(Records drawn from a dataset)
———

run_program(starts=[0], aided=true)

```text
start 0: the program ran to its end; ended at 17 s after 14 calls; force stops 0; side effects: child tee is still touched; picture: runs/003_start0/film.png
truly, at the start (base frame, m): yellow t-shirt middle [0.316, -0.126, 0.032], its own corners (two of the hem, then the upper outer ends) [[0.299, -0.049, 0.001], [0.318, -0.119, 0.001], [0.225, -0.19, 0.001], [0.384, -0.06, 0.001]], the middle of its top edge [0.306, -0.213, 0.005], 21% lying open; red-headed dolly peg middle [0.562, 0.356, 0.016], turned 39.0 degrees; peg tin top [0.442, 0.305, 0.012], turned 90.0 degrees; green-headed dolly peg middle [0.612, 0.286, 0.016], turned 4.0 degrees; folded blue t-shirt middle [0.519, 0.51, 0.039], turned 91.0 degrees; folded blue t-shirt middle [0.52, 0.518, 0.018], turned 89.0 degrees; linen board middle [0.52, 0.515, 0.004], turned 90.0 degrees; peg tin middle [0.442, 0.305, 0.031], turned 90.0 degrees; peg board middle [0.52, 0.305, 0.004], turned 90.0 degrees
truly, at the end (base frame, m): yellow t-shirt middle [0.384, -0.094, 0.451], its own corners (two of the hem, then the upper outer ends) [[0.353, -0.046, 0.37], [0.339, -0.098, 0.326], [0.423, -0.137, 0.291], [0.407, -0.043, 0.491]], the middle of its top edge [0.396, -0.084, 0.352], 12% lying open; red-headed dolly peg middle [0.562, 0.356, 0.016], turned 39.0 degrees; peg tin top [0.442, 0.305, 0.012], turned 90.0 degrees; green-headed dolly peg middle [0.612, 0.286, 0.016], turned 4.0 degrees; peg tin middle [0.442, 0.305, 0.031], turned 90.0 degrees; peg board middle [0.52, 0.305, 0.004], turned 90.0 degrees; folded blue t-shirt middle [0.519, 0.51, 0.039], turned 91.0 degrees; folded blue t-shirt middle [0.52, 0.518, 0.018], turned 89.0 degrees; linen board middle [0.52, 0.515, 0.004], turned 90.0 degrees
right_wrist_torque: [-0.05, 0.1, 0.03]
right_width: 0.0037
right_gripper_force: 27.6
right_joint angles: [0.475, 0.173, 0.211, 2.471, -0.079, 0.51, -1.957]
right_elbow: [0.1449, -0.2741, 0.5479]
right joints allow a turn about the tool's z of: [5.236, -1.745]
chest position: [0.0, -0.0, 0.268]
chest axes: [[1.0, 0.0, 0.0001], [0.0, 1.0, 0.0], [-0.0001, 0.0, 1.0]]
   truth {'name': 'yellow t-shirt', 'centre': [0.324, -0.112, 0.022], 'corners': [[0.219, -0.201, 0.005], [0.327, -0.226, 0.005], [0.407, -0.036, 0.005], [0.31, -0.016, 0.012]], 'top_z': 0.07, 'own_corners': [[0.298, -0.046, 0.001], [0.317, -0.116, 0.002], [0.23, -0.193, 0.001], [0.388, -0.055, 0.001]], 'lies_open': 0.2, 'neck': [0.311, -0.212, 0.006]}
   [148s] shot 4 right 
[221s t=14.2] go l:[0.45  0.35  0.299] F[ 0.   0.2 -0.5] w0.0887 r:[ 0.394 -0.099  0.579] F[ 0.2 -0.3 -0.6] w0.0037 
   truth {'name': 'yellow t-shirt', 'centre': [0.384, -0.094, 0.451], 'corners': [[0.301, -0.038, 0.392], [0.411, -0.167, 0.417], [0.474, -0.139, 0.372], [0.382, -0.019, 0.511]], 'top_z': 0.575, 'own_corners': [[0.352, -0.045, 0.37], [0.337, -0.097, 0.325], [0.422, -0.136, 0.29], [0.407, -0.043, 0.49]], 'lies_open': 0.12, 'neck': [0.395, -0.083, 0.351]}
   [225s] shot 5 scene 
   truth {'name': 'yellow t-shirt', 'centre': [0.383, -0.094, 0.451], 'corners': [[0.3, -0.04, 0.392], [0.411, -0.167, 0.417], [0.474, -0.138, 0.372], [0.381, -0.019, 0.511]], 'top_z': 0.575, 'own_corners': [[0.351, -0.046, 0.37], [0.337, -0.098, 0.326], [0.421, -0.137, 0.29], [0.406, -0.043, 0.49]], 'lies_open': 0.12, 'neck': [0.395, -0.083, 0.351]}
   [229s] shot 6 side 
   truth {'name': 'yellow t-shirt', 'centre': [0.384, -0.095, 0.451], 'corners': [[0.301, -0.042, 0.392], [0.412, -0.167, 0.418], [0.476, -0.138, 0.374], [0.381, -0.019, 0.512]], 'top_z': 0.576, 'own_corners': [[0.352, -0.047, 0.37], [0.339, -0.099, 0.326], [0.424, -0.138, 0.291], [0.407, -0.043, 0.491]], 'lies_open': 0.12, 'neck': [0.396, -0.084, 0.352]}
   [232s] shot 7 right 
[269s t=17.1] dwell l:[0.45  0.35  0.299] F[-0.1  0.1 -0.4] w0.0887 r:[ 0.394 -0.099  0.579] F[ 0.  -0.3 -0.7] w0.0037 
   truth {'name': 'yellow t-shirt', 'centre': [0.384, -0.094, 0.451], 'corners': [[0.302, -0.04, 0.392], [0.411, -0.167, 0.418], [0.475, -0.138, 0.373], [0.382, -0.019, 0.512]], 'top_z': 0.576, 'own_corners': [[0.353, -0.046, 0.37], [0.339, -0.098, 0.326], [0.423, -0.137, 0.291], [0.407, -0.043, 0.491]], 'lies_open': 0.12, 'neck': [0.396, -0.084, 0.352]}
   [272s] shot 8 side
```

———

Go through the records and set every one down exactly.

run_program(starts=[0], aided=true)

```text
start 0: the program ran to its end; ended at 17 s after 14 calls; force stops 0; side effects: child tee is still touched; picture: runs/003_start0/film.png
truly, at the start (base frame, m): yellow t-shirt middle [0.316, -0.126, 0.032], its own corners (two of the hem, then the upper outer ends) [[0.299, -0.049, 0.001], [0.318, -0.119, 0.001], [0.225, -0.19, 0.001], [0.384, -0.06, 0.001]], the middle of its top edge [0.306, -0.213, 0.005], 21% lying open; red-headed dolly peg middle [0.562, 0.356, 0.016], turned 39.0 degrees; peg tin top [0.442, 0.305, 0.012], turned 90.0 degrees; green-headed dolly peg middle [0.612, 0.286, 0.016], turned 4.0 degrees; folded blue t-shirt middle [0.519, 0.51, 0.039], turned 91.0 degrees; folded blue t-shirt middle [0.52, 0.518, 0.018], turned 89.0 degrees; linen board middle [0.52, 0.515, 0.004], turned 90.0 degrees; peg tin middle [0.442, 0.305, 0.031], turned 90.0 degrees; peg board middle [0.52, 0.305, 0.004], turned 90.0 degrees
truly, at the end (base frame, m): yellow t-shirt middle [0.384, -0.094, 0.451], its own corners (two of the hem, then the upper outer ends) [[0.353, -0.046, 0.37], [0.339, -0.098, 0.326], [0.423, -0.137, 0.291], [0.407, -0.043, 0.491]], the middle of its top edge [0.396, -0.084, 0.352], 12% lying open; red-headed dolly peg middle [0.562, 0.356, 0.016], turned 39.0 degrees; peg tin top [0.442, 0.305, 0.012], turned 90.0 degrees; green-headed dolly peg middle [0.612, 0.286, 0.016], turned 4.0 degrees; peg tin middle [0.442, 0.305, 0.031], turned 90.0 degrees; peg board middle [0.52, 0.305, 0.004], turned 90.0 degrees; folded blue t-shirt middle [0.519, 0.51, 0.039], turned 91.0 degrees; folded blue t-shirt middle [0.52, 0.518, 0.018], turned 89.0 degrees; linen board middle [0.52, 0.515, 0.004], turned 90.0 degrees
right_wrist_torque: [-0.05, 0.1, 0.03]
right_width: 0.0037
right_gripper_force: 27.6
right_joint angles: [0.475, 0.173, 0.211, 2.471, -0.079, 0.51, -1.957]
right_elbow: [0.1449, -0.2741, 0.5479]
right joints allow a turn about the tool's z of: [5.236, -1.745]
chest position: [0.0, -0.0, 0.268]
chest axes: [[1.0, 0.0, 0.0001], [0.0, 1.0, 0.0], [-0.0001, 0.0, 1.0]]
   truth {'name': 'yellow t-shirt', 'centre': [0.324, -0.112, 0.022], 'corners': [[0.219, -0.201, 0.005], [0.327, -0.226, 0.005], [0.407, -0.036, 0.005], [0.31, -0.016, 0.012]], 'top_z': 0.07, 'own_corners': [[0.298, -0.046, 0.001], [0.317, -0.116, 0.002], [0.23, -0.193, 0.001], [0.388, -0.055, 0.001]], 'lies_open': 0.2, 'neck': [0.311, -0.212, 0.006]}
   [148s] shot 4 right 
[221s t=14.2] go l:[0.45  0.35  0.299] F[ 0.   0.2 -0.5] w0.0887 r:[ 0.394 -0.099  0.579] F[ 0.2 -0.3 -0.6] w0.0037 
   truth {'name': 'yellow t-shirt', 'centre': [0.384, -0.094, 0.451], 'corners': [[0.301, -0.038, 0.392], [0.411, -0.167, 0.417], [0.474, -0.139, 0.372], [0.382, -0.019, 0.511]], 'top_z': 0.575, 'own_corners': [[0.352, -0.045, 0.37], [0.337, -0.097, 0.325], [0.422, -0.136, 0.29], [0.407, -0.043, 0.49]], 'lies_open': 0.12, 'neck': [0.395, -0.083, 0.351]}
   [225s] shot 5 scene 
   truth {'name': 'yellow t-shirt', 'centre': [0.383, -0.094, 0.451], 'corners': [[0.3, -0.04, 0.392], [0.411, -0.167, 0.417], [0.474, -0.138, 0.372], [0.381, -0.019, 0.511]], 'top_z': 0.575, 'own_corners': [[0.351, -0.046, 0.37], [0.337, -0.098, 0.326], [0.421, -0.137, 0.29], [0.406, -0.043, 0.49]], 'lies_open': 0.12, 'neck': [0.395, -0.083, 0.351]}
   [229s] shot 6 side 
   truth {'name': 'yellow t-shirt', 'centre': [0.384, -0.095, 0.451], 'corners': [[0.301, -0.042, 0.392], [0.412, -0.167, 0.418], [0.476, -0.138, 0.374], [0.381, -0.019, 0.512]], 'top_z': 0.576, 'own_corners': [[0.352, -0.047, 0.37], [0.339, -0.099, 0.326], [0.424, -0.138, 0.291], [0.407, -0.043, 0.491]], 'lies_open': 0.12, 'neck': [0.396, -0.084, 0.352]}
   [232s] shot 7 right 
[269s t=17.1] dwell l:[0.45  0.35  0.299] F[-0.1  0.1 -0.4] w0.0887 r:[ 0.394 -0.099  0.579] F[ 0.  -0.3 -0.7] w0.0037 
   truth {'name': 'yellow t-shirt', 'centre': [0.384, -0.094, 0.451], 'corners': [[0.302, -0.04, 0.392], [0.411, -0.167, 0.418], [0.475, -0.138, 0.373], [0.382, -0.019, 0.512]], 'top_z': 0.576, 'own_corners': [[0.353, -0.046, 0.37], [0.339, -0.098, 0.326], [0.423, -0.137, 0.291], [0.407, -0.043, 0.491]], 'lies_open': 0.12, 'neck': [0.396, -0.084, 0.352]}
   [272s] shot 8 side
```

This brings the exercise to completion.